In the 1960s young people went to the streets, burned their draft cards in protest for being conscripted into the military to fight a war they didn't believe in.

In the 1960s and before African Americans in the south weren't allowed to vote through many conniving laws that made this right almost impossible to carry out.  

In the 1960s black children couldn't attend the better schools that the white student attended.  They also couldn't live in white neighborhoods.  They were denied many basic rights that other Americans took for granted.

They, as well, rebelled.  They participated in massive acts of nonviolent direct action, such as sit-ins at Woolworth counters in the South, boycotting buses in Montgomery, AL.

Today, in the 2010s, many of our young people and some older folks are without jobs even though they received educations that were supposed to guarantee them stunning careers that would pay off student debts and allow them to start lives as contributing adults to the civil society.

In the 2010s, millions of families have found themselves put out of their homes because of foreclosures in ever mounting numbers.  Sacrifices to pay monthly mortgages in the thousands of dollars count for nothing.  Those still in their homes have found their home values evaporate like a morning dew.
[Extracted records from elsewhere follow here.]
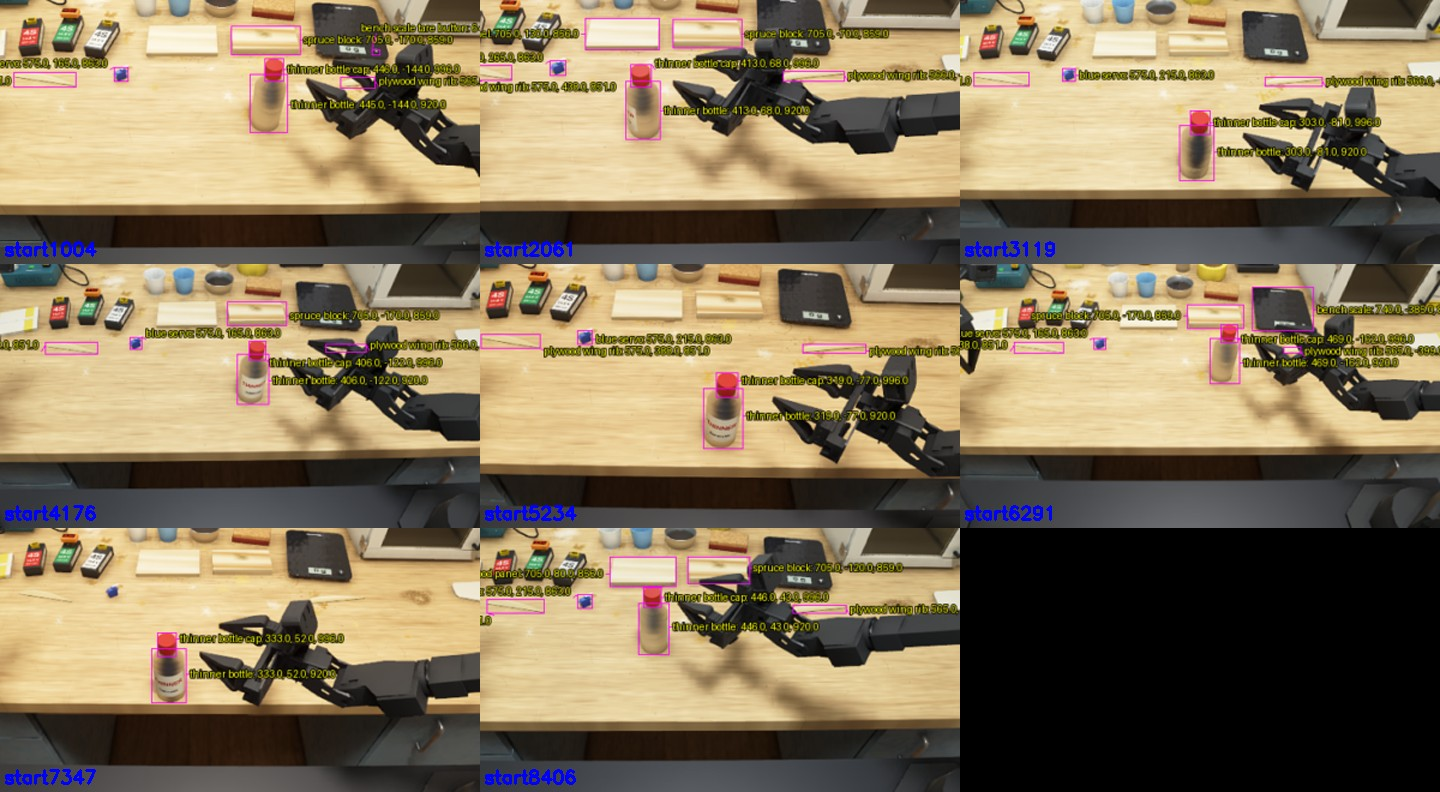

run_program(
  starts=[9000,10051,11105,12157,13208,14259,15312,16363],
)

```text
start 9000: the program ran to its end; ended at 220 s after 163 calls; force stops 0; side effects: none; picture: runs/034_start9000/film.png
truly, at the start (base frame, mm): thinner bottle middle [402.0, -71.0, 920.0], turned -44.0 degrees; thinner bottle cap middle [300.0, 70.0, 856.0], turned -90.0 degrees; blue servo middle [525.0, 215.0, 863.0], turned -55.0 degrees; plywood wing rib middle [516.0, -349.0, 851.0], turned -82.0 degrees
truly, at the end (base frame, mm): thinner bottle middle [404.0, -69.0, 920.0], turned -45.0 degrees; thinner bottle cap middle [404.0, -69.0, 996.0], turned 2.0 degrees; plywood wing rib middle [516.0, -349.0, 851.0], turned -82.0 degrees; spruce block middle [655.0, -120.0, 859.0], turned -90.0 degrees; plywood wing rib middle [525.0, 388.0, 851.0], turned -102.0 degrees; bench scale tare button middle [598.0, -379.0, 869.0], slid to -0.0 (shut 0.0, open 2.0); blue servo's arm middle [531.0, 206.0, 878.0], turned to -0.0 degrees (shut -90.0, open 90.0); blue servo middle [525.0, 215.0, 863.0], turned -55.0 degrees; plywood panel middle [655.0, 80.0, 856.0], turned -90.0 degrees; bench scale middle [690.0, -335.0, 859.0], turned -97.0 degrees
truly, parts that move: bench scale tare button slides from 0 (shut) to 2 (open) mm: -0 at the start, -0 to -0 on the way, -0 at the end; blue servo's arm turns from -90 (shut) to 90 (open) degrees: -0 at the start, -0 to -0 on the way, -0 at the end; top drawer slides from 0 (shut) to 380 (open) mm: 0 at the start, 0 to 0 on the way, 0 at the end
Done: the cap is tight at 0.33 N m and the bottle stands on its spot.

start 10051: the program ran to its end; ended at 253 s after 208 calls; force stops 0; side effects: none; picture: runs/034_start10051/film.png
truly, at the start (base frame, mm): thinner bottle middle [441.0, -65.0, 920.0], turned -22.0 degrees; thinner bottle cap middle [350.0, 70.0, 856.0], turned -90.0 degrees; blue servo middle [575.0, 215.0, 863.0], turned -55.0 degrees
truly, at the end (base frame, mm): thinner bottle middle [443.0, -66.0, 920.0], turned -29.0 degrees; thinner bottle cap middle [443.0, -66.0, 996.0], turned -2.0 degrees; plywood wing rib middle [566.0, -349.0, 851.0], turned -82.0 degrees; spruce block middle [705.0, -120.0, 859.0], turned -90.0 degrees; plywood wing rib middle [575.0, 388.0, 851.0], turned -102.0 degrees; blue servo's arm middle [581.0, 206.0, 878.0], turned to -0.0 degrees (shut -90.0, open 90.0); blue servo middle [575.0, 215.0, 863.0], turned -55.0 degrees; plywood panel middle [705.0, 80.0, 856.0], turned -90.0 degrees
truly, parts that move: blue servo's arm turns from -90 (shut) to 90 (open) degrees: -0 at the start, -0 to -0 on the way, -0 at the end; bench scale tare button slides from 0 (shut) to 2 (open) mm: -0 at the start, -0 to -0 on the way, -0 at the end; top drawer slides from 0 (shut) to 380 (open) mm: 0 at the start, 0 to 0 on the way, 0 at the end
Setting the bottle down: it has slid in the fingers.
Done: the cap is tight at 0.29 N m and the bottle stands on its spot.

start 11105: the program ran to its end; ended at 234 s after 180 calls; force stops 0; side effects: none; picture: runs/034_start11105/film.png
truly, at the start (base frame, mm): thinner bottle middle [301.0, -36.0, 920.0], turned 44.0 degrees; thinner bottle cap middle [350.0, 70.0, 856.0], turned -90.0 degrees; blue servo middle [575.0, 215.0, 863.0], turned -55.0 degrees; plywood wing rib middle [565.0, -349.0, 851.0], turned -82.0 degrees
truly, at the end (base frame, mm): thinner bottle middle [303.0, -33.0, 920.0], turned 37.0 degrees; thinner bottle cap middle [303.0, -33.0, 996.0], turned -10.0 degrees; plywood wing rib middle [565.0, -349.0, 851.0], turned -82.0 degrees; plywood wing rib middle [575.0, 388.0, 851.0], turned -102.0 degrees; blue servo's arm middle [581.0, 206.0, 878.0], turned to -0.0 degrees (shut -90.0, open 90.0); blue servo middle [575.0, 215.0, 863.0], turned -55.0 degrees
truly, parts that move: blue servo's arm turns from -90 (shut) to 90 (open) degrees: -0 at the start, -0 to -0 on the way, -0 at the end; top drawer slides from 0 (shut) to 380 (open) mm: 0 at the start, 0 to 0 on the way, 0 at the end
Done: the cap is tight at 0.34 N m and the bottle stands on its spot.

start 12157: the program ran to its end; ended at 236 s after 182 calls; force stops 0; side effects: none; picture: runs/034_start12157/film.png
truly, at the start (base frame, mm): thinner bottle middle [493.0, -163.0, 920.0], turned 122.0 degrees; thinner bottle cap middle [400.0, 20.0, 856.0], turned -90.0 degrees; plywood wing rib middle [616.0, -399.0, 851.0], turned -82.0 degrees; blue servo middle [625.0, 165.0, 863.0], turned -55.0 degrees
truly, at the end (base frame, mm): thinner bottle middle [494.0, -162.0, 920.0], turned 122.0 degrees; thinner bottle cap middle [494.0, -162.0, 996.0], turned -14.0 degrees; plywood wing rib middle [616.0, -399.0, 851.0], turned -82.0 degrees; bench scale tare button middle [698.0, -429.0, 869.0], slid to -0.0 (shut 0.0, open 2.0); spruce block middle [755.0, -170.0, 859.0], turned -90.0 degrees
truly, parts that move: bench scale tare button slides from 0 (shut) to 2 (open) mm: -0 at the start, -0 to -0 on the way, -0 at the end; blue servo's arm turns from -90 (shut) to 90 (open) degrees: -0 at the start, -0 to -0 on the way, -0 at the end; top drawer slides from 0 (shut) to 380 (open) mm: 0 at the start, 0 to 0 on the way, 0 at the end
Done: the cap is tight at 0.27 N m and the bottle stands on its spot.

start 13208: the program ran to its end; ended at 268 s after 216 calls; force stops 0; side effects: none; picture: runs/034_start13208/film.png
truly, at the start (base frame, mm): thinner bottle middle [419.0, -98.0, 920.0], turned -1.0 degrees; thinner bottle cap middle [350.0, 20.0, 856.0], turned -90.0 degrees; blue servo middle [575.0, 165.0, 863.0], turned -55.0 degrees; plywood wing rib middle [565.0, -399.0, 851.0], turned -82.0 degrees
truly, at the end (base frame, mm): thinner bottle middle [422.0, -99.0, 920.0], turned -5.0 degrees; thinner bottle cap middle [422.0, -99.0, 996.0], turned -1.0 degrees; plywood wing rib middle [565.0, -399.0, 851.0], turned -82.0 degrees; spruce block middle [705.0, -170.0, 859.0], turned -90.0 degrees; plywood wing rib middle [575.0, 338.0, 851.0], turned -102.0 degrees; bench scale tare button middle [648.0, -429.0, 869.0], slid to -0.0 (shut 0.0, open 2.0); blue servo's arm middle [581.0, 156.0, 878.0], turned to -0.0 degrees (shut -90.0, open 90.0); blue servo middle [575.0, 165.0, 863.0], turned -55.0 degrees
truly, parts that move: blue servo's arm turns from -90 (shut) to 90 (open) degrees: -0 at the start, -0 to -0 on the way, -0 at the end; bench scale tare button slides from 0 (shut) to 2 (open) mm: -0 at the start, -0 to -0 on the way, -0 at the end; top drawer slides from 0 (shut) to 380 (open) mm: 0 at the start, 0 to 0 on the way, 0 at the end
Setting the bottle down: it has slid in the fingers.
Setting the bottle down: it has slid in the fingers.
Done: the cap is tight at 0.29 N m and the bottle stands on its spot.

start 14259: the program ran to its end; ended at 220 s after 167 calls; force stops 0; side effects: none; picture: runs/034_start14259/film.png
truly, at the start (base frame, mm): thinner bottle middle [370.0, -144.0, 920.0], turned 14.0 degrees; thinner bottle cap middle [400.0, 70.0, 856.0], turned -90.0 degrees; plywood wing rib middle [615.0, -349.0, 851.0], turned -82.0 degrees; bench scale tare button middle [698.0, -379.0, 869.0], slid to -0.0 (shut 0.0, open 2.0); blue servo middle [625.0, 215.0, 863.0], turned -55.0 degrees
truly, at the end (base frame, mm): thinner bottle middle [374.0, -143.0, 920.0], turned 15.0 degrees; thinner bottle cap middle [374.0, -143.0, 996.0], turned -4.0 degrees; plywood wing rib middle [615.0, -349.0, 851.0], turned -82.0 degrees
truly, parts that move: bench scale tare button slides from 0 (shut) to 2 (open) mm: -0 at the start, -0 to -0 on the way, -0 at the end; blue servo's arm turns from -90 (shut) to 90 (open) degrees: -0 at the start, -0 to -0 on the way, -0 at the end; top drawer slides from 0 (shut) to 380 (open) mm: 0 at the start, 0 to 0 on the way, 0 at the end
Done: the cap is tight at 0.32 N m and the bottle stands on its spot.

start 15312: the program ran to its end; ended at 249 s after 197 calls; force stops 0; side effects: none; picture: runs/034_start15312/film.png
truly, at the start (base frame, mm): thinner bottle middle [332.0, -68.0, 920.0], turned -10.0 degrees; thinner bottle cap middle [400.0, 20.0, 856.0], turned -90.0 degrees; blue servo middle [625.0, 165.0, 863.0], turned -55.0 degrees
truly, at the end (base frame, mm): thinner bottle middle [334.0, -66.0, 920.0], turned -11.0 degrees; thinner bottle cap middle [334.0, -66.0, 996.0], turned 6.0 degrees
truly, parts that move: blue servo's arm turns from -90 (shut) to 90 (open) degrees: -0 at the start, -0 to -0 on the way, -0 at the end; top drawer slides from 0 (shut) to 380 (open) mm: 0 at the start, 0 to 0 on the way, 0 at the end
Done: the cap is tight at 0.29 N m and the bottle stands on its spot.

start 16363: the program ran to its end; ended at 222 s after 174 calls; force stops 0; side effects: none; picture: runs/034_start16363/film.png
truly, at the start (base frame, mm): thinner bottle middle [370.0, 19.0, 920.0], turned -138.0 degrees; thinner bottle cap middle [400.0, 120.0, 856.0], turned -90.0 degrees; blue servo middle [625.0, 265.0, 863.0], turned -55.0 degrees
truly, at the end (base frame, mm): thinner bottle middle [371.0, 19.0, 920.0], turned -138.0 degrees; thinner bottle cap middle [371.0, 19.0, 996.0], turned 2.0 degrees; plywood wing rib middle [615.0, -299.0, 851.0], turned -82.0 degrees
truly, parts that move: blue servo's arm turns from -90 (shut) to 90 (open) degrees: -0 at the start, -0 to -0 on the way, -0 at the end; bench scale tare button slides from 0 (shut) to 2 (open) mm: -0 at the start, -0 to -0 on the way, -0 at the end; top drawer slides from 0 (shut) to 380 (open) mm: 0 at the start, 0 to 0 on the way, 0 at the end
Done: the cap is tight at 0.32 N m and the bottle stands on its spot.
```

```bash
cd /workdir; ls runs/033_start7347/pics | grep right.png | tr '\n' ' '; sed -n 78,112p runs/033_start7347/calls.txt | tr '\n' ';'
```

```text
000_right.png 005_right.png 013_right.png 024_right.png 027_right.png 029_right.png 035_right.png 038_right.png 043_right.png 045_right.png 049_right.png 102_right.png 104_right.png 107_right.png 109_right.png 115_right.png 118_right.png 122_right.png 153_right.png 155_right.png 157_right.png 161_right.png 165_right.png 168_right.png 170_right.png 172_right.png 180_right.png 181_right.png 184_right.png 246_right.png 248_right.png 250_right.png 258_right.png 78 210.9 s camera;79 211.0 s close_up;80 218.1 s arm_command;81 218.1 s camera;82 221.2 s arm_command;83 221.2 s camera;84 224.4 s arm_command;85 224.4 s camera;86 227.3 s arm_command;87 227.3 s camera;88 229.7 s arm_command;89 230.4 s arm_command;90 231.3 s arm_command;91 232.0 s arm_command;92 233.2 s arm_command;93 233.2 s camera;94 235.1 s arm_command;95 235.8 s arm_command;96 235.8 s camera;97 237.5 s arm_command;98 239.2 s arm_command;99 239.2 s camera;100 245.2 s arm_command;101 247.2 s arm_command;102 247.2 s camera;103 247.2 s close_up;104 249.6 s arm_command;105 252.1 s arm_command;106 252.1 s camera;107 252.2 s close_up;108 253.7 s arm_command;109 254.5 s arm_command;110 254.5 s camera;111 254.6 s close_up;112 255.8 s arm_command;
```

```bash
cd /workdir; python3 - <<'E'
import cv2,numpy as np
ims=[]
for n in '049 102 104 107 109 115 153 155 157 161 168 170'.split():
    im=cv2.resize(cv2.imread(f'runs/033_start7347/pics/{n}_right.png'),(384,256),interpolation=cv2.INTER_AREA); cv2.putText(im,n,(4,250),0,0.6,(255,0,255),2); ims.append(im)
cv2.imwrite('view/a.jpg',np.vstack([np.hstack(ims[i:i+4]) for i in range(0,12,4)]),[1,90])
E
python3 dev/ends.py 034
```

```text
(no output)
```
Near the 2010s, the US government gave billions of dollars to US financial institutions to prevent a national financial collapse we were told.  Many of those funds went for bonuses to millionaire CEOs, who laughed all the way to their yachts while pink slips were handed out to employees all along the boulevard along the way.

Meanwhile college loans take over grants and scholarships and students find themselves graduating with loans the size of mortgages, and having no way to even start payments since they have no jobs.

We in the 1960s always wondered when the young would take over the mantle and carry on the fight for social justice in this country and beyond.

The time has come.  It is today.  It is in more than 800 communities around the globe in the form of Occupy Wall Street groups.  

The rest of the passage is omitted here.